La vieille histoire des bandes sonores en politique
Les histoires de bandes sonores dans les campagnes électorales ne sont pas nouvelles. En 2014, lors d’un meeting de l’alliance Parti travailliste-Mouvement militant mauricien, la bande sonore d’une conversation enregistrée chez la famille Jugnauth avait été diffusée. À l’époque, il n’y avait pas d’intelligence artificielle et la véracité de l’enregistrement n’était pas au centre des débats. Après les élections, Madhukar Ramnarain, qui était considéré comme un proche des Jugnauth, avait été arrêté car il était soupçonné d’avoir enregistré la conversation privée. Mais, par la suite, la charge provisoire contre son épouse et lui-même avait été rayée.
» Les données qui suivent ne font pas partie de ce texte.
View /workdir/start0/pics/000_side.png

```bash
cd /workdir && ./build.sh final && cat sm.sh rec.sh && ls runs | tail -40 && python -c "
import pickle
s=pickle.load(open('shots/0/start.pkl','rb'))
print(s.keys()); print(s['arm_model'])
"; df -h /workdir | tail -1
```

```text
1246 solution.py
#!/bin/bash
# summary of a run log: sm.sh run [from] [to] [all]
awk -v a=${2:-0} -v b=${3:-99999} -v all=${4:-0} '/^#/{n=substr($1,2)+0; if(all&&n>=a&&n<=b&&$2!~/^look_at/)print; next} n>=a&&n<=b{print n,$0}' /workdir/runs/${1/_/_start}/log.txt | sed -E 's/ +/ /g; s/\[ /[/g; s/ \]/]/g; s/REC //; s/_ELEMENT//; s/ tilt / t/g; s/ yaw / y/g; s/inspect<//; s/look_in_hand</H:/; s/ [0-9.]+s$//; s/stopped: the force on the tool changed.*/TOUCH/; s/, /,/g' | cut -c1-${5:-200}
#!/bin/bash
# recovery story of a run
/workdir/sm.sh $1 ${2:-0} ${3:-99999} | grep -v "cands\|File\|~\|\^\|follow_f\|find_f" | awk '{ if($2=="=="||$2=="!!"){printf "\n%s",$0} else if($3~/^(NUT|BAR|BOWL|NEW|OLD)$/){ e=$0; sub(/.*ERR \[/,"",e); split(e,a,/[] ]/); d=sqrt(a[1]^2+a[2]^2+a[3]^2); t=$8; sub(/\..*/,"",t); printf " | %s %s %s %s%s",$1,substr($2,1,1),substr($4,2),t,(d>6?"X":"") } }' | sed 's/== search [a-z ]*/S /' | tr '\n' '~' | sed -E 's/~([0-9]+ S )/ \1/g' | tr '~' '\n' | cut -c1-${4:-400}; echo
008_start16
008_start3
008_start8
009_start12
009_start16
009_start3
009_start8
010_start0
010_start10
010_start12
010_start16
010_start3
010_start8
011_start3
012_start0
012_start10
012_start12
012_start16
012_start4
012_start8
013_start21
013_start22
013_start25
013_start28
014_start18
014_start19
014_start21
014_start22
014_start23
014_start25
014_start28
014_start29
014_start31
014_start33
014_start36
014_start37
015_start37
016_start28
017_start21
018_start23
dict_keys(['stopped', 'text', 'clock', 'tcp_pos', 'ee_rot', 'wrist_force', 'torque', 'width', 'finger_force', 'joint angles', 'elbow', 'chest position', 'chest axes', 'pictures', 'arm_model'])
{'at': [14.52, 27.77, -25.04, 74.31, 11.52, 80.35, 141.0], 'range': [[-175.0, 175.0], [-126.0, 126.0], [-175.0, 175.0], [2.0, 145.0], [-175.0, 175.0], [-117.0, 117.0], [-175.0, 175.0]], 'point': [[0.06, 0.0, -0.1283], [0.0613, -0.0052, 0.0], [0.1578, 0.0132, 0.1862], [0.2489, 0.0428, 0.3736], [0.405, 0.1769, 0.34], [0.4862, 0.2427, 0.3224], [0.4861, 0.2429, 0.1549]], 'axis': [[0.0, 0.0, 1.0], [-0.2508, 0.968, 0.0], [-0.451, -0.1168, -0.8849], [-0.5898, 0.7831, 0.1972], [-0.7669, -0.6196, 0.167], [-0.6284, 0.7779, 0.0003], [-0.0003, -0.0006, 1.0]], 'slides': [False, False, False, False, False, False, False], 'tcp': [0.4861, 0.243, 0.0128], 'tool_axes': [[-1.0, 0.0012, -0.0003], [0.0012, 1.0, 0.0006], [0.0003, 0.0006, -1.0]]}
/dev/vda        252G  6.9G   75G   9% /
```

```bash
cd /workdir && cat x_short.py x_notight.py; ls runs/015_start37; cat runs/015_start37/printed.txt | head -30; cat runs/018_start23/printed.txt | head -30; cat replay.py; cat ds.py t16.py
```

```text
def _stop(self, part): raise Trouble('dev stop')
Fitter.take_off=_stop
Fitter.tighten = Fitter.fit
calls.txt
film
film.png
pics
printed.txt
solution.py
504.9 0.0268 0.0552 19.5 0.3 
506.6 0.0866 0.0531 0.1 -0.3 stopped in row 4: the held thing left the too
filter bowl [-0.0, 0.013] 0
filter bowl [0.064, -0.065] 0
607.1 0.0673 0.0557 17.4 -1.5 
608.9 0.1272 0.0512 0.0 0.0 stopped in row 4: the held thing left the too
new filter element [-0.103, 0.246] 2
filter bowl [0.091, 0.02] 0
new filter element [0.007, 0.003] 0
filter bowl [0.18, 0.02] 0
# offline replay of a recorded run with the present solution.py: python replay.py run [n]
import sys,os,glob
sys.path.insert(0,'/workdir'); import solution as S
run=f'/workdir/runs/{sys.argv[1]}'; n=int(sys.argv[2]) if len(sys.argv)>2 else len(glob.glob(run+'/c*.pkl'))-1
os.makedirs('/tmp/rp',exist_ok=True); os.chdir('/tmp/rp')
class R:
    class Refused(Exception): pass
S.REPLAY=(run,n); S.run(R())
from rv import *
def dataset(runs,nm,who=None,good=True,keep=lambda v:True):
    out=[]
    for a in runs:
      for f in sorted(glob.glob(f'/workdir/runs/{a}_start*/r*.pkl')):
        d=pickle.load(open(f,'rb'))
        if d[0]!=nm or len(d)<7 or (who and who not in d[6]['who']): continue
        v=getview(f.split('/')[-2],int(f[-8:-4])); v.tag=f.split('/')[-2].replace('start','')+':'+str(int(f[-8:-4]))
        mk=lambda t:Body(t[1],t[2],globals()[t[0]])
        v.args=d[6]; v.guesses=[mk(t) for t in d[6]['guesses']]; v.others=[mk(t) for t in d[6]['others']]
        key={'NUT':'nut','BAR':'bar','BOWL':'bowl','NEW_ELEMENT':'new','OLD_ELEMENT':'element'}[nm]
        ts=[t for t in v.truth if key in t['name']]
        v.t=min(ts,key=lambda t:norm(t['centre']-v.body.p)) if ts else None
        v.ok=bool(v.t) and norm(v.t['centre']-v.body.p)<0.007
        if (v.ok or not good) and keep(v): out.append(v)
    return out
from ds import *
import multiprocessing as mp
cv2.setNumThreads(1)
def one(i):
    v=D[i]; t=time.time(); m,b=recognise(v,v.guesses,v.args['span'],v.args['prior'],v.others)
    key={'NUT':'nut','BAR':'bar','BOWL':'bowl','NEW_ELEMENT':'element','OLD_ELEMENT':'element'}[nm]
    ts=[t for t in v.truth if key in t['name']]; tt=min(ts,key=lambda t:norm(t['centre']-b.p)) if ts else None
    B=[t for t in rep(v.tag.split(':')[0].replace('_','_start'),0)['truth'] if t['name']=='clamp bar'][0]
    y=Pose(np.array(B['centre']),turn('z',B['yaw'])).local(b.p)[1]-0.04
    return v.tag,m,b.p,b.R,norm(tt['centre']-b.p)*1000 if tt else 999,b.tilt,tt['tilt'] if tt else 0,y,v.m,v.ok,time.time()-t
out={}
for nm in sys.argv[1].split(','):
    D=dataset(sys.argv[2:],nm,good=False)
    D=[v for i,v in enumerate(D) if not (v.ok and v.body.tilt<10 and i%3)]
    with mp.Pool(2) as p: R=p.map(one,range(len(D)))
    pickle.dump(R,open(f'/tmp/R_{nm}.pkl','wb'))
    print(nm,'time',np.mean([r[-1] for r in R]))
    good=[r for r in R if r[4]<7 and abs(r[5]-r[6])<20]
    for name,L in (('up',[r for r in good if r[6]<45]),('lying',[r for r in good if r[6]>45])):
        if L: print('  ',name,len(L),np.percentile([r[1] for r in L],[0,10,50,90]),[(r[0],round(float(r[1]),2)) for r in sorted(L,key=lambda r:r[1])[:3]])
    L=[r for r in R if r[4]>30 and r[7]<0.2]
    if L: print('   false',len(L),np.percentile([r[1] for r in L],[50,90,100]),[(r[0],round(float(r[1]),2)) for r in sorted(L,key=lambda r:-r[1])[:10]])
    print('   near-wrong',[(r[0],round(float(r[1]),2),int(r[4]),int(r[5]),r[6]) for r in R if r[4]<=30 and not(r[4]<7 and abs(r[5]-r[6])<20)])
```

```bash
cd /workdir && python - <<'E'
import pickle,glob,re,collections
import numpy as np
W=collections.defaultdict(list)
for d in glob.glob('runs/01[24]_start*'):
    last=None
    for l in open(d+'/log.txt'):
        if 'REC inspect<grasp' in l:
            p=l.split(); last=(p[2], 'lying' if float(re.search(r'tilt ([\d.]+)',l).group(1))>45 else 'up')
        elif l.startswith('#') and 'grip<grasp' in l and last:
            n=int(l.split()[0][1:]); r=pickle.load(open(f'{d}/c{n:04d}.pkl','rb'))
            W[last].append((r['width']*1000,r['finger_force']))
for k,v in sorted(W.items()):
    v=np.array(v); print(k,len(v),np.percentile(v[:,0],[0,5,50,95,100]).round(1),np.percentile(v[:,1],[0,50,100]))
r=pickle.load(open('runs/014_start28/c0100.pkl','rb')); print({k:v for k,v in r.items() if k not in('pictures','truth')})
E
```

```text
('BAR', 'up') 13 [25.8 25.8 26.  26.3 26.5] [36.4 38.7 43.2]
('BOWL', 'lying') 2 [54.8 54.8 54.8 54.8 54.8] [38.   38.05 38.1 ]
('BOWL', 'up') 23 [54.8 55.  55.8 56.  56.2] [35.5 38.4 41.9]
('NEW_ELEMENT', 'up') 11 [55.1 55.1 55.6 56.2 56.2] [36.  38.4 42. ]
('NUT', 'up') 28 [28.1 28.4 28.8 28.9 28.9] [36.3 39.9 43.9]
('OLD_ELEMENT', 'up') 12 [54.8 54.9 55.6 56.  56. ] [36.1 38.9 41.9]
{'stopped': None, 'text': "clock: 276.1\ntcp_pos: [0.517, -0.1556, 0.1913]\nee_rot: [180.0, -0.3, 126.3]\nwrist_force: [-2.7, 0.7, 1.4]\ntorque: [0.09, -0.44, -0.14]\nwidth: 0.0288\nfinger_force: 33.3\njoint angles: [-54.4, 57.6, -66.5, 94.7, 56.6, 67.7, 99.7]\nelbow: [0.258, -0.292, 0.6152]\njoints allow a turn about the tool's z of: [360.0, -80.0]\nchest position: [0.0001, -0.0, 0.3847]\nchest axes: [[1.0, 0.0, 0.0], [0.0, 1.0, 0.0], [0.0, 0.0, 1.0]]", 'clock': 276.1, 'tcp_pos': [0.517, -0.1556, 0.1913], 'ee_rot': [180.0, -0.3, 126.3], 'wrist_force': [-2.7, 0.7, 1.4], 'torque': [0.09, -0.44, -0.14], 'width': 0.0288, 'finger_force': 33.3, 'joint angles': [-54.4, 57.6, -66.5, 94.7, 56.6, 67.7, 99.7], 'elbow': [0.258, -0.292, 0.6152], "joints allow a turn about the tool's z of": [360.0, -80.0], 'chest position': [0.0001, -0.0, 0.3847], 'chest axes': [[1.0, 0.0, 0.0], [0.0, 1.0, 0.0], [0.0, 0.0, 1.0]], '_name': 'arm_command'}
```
Cependant, d’autres internautes, qui avaient relayé la bande sonore sur le net, avaient été condamnés pour breach of Information and Communication Technologies Act (ICTA).
Dix ans après, c’est une autre étape qui a été franchie dans la guerre informatique de la campagne électorale. Avec l’apparition de l’IA, même sans enregistrement, il est possible de créer des conversations. Dans son communiqué, le ministère de la Technologie rappelle que toute manipulation et diffusion de données illégalement obtenues vont à l’encontre de la Cybersecurity and Cybercrime Act et de l’ICTA.